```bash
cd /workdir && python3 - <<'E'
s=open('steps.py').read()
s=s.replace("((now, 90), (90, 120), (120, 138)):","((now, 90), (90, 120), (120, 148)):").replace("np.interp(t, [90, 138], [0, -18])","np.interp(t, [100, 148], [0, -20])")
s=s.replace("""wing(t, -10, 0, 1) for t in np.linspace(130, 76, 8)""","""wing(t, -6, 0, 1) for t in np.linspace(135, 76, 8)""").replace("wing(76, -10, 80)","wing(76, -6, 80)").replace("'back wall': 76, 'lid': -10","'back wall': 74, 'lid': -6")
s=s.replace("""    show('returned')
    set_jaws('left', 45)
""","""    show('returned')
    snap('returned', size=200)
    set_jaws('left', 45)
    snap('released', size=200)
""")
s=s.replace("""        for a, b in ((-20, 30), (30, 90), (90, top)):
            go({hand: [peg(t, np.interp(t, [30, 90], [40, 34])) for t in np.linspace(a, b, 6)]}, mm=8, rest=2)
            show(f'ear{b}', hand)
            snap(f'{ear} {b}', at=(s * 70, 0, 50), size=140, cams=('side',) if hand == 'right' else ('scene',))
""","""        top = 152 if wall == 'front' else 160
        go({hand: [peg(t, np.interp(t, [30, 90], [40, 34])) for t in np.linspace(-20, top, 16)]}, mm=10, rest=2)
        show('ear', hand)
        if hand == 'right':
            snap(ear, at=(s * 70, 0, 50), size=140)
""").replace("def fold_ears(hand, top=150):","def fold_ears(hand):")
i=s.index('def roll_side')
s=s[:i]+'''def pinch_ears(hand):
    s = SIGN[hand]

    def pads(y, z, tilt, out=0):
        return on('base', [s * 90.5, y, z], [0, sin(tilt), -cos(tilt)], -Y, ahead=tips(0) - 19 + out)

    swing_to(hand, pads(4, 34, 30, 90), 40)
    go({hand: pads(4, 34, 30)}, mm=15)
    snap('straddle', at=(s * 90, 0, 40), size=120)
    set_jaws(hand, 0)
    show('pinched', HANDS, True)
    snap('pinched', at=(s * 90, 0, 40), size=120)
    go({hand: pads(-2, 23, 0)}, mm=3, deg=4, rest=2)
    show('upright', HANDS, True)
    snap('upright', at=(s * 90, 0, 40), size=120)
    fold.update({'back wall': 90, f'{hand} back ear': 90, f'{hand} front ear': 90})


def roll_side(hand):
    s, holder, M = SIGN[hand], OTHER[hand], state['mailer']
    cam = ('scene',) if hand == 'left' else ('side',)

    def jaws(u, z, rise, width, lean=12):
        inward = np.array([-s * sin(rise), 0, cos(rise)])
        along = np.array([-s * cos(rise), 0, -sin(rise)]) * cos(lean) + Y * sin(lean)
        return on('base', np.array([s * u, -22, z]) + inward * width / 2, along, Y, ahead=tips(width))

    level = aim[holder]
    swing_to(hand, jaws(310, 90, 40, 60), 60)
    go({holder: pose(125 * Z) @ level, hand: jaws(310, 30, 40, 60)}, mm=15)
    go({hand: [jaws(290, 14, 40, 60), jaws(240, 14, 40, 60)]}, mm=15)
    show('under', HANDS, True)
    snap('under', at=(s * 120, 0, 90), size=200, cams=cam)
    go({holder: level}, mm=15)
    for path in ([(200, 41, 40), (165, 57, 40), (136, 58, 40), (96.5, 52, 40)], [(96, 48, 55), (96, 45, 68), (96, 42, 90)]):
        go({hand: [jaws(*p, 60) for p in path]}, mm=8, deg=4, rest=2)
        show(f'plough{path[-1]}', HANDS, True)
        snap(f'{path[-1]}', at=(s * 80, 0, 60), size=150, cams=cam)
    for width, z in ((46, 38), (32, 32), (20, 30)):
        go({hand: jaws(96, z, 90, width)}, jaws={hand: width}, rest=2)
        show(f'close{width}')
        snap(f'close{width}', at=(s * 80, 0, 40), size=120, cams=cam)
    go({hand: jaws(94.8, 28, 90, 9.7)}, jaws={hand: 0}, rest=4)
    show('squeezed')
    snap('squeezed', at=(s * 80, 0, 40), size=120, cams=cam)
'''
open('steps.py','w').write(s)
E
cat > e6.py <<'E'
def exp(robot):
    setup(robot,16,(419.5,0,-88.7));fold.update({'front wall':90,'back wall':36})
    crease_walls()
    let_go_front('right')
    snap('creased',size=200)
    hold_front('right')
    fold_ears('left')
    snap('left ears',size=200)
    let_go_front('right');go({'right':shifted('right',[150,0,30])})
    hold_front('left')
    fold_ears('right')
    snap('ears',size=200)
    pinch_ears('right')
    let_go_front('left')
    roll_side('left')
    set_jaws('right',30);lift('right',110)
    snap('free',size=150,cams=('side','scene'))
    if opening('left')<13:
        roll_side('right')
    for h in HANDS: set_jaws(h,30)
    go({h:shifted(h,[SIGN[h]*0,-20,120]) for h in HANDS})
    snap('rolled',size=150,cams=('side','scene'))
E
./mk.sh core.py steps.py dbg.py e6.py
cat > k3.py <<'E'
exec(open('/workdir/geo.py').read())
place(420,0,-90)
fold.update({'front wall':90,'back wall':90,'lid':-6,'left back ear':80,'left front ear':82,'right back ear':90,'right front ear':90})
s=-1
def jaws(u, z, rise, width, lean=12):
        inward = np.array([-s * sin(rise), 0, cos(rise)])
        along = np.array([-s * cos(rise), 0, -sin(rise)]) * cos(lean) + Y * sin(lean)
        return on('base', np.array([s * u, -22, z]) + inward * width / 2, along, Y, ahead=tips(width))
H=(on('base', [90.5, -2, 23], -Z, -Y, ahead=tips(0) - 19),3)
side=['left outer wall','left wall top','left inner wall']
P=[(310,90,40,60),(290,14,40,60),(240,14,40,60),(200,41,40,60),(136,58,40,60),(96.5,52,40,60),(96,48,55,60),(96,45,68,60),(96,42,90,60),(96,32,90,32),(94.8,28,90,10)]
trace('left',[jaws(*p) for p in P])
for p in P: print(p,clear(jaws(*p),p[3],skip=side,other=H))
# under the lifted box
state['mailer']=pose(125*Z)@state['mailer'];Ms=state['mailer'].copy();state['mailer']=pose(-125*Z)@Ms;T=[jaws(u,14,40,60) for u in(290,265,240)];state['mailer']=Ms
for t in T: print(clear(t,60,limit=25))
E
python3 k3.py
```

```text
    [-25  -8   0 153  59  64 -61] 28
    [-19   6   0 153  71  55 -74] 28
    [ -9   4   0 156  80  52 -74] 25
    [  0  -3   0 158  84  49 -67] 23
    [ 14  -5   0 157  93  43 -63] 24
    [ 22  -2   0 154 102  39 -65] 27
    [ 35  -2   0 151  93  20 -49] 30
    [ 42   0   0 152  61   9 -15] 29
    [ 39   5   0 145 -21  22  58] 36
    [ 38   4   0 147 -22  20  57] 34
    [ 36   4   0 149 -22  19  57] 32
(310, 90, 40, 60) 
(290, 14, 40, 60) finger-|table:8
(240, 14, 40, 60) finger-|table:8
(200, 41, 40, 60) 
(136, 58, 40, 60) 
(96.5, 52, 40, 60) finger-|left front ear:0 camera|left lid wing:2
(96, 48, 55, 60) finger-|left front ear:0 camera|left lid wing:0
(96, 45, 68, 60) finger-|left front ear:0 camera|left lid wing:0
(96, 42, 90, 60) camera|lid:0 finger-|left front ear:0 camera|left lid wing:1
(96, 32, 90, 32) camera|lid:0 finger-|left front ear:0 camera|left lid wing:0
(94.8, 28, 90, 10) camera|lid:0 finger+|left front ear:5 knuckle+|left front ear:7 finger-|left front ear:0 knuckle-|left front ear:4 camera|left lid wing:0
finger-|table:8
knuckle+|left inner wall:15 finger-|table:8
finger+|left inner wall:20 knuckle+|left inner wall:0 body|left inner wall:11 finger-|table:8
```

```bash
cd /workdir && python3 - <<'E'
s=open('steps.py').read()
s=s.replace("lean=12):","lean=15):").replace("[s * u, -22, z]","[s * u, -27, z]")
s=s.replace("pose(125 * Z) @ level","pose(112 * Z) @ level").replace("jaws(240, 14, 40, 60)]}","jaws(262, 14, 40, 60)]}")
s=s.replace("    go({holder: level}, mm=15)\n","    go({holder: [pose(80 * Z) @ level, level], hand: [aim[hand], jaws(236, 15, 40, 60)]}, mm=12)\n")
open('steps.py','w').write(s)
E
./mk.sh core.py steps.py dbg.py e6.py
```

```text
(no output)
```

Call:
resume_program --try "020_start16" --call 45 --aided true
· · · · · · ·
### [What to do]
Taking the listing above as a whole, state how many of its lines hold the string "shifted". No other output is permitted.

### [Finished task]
2